Now that's not exactly true. I listen to Rich, really I do. Especially when I'm ill, because in the past I have ended up in hospital breathing through oxygen masks, hooked up on IV and all that stuff, which really, looks worse than it is, ask the Doctors. The last thing he needs when he's away for work and probably a minimum 7 hr flight, is to hear that I've been admitted into hospital. The other reason is because, boy can he nag about it.
Admittedly, I am a very bad patient. I give myself maybe 3 hours from diagnosis to get better and then I try and act like everything is normal and in the case of this current illness, like I'm not needing to stop every now and then to catch my breath, suck up some phlegm and spit it out all the while keeping a happy smile on my face and shaking my head as if to say "No! Of course my chest is fine, what? Pain when I breathe? Of course it doesn't hurt to be alive you silly goose, you!"

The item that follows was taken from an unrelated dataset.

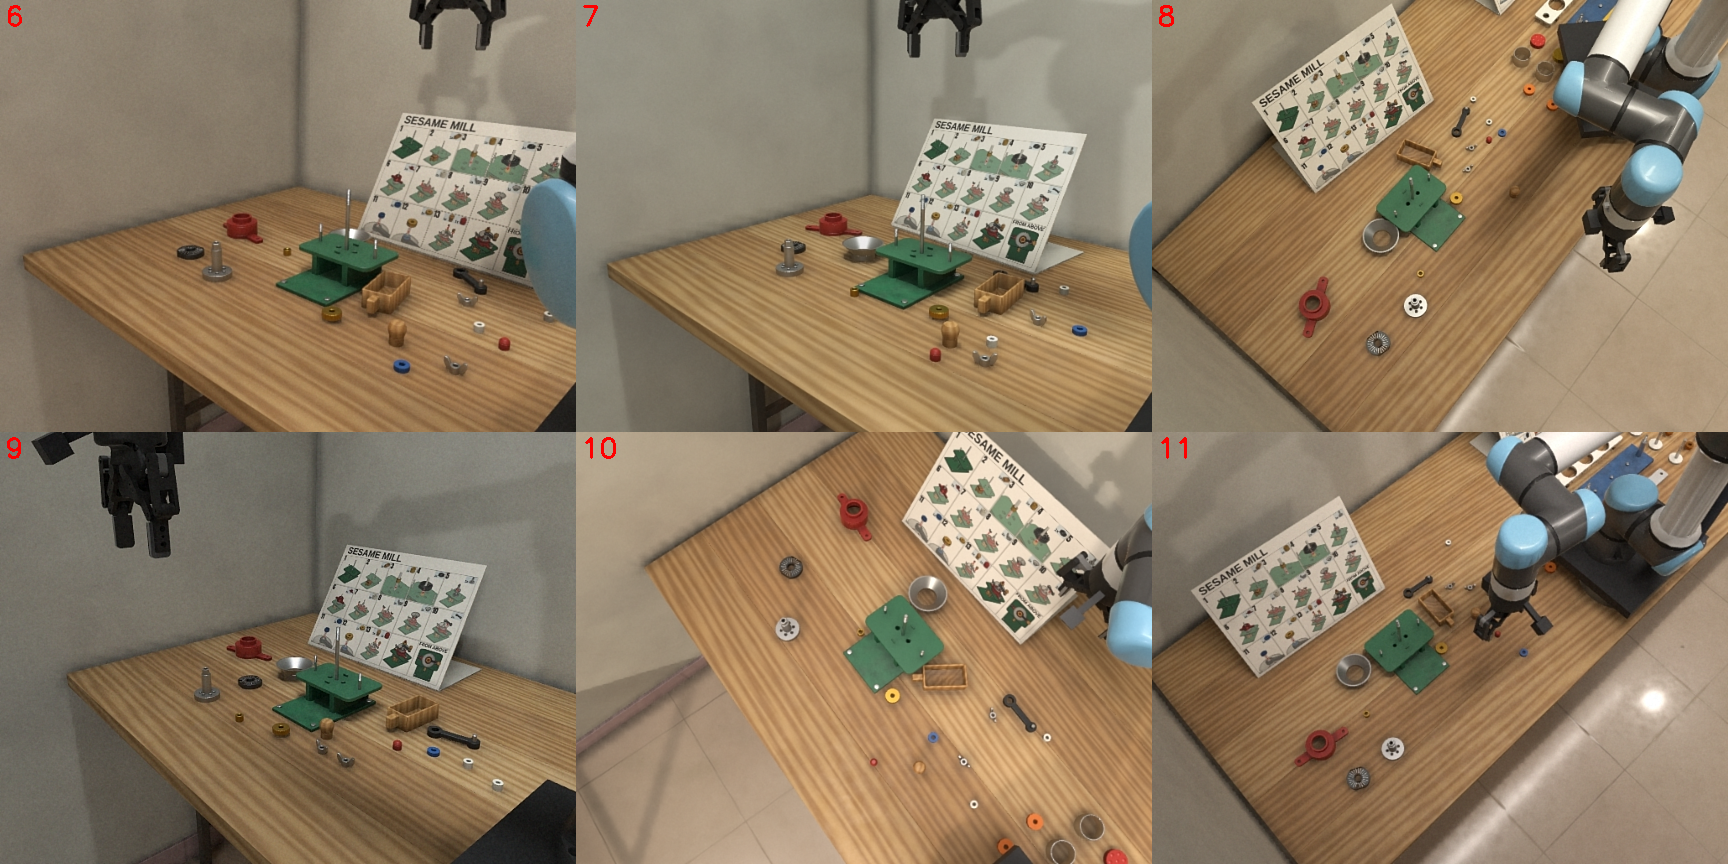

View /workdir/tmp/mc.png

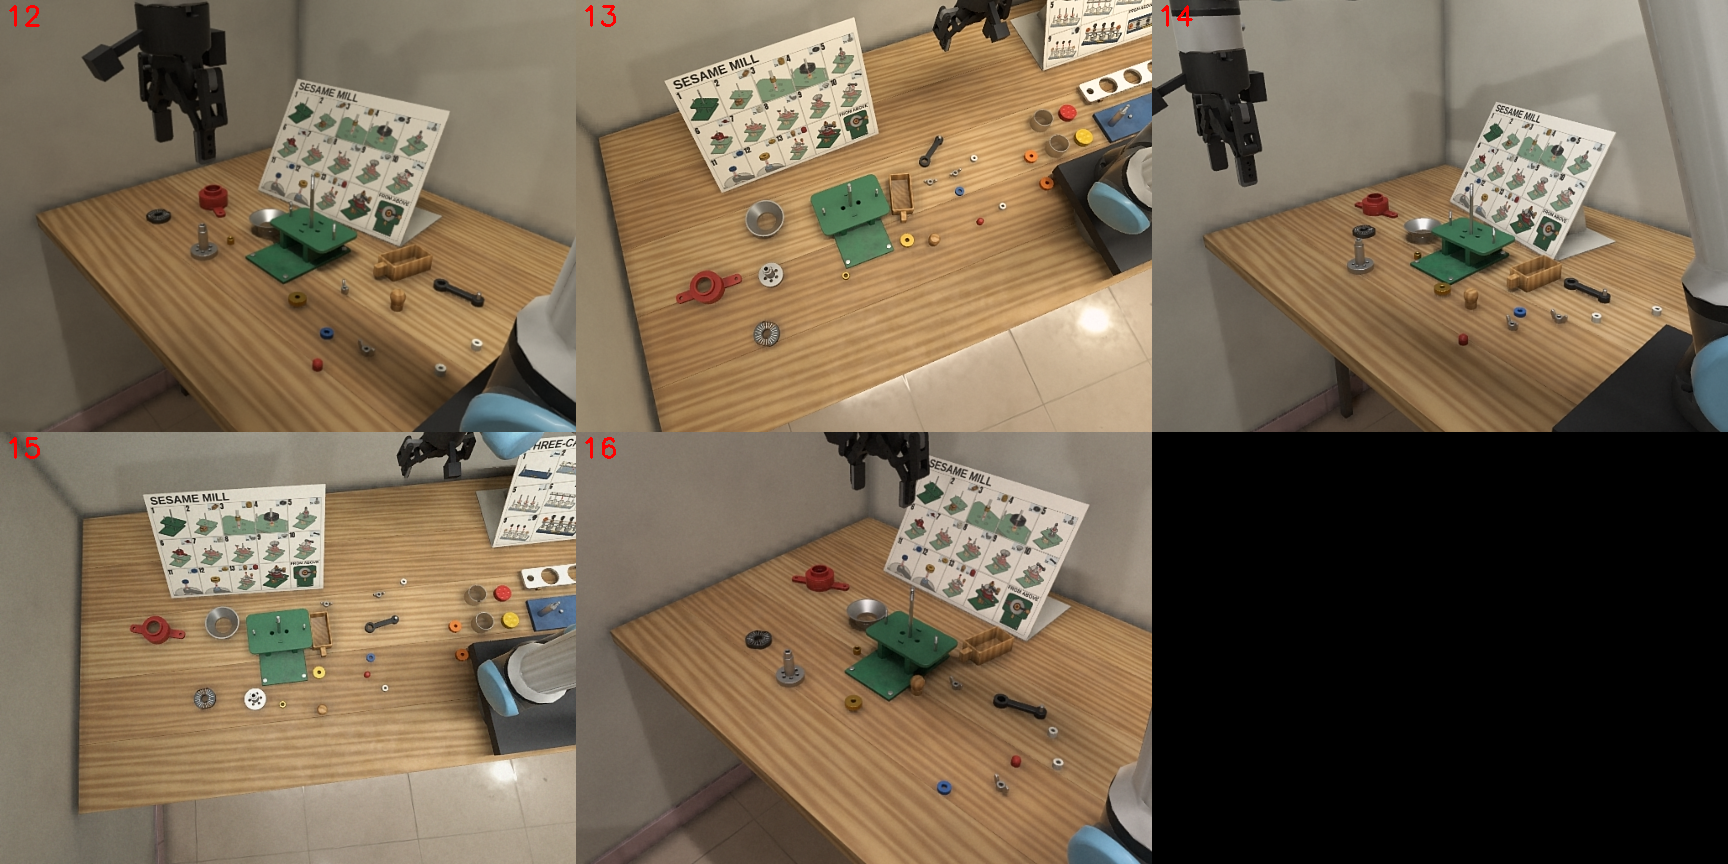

This time I have been listening mainly because I'm in quite a lot of pain and because the SIL is here and she's been keeping an eye on me. When I get all excited about playing Mario Karts on the Wii with the kids, she reminds me that I may need to have a rest for a couple of hours, and no, not in a minute - RIGHT NOW :) She's great lol.
Oh, and Rich is suffering now from a cold like sickness. He claims he caught it from me, but that is SO not true. The way I see it, I think he's just putting it on. He wants people feeling sorry for him and sending him get well soon wishes and virtual chicken soup, hugs and advice like drink lots of fluids. Yep, I'd go so far as to say he's just so jealous of all the attention I'm getting and wants to be special...meh, I keep telling him that you can't force this type of relationship with people, am I right or am I right? :)
Anyway, with the family here now, I'm not going to have much time to blog. These kids have the energy of everlasting batteries. Although it's energy only for things they want to do. They do crack me up. One minute they're whining whilst we're walking in the mall window shopping, saying things like, I'm soooooo tired, asking if we can go now or can we sit down or I want to go home. But the minute they see adventure-land, all of a sudden like magic, their tiredness disappears and sore feet, what sore feet? LOL Bloody kids aye, what you gonna do with them?!
Apparently down at the sick-r-us store they have a special sale going on.
Get one arse whooping of Bronchitis and you get a sinus virus ABSOLUTELY FREE all for the low low price of your sanity.
I'd do a happy dance for you seeing as I'm sure we all like getting free stuff, but stabbing my arm is less painful than moving. Ooh and you should so hear the special sound effects that comes with the free gift, sort of like a very very old dog on it's last legs with a large fur ball stuck in the back of it's throat constantly trying to cough it up....hmmmm, yummy!
Oh and the man at the check out (dressed up as a Doctor) said that with these 2 for 1 specials, lots of rest, liquids and stress free (unless I want a visit from the makers of amazing asthma) time is required. I'm looking at that list and it's like..whaaaa? Me no understand English.
Wish this came with a warrant and money back guarantee, because if it did, it would soooo be back on the shelf right now!!
(Lois finds a note in Chris's pocket)
Lois: Huh, what's this? You know Stewie, Mommy doesn't usually read things out of Chris's pocket. She's more respectful than that.
Stewie: Whatever helps you sleep at night, bitch.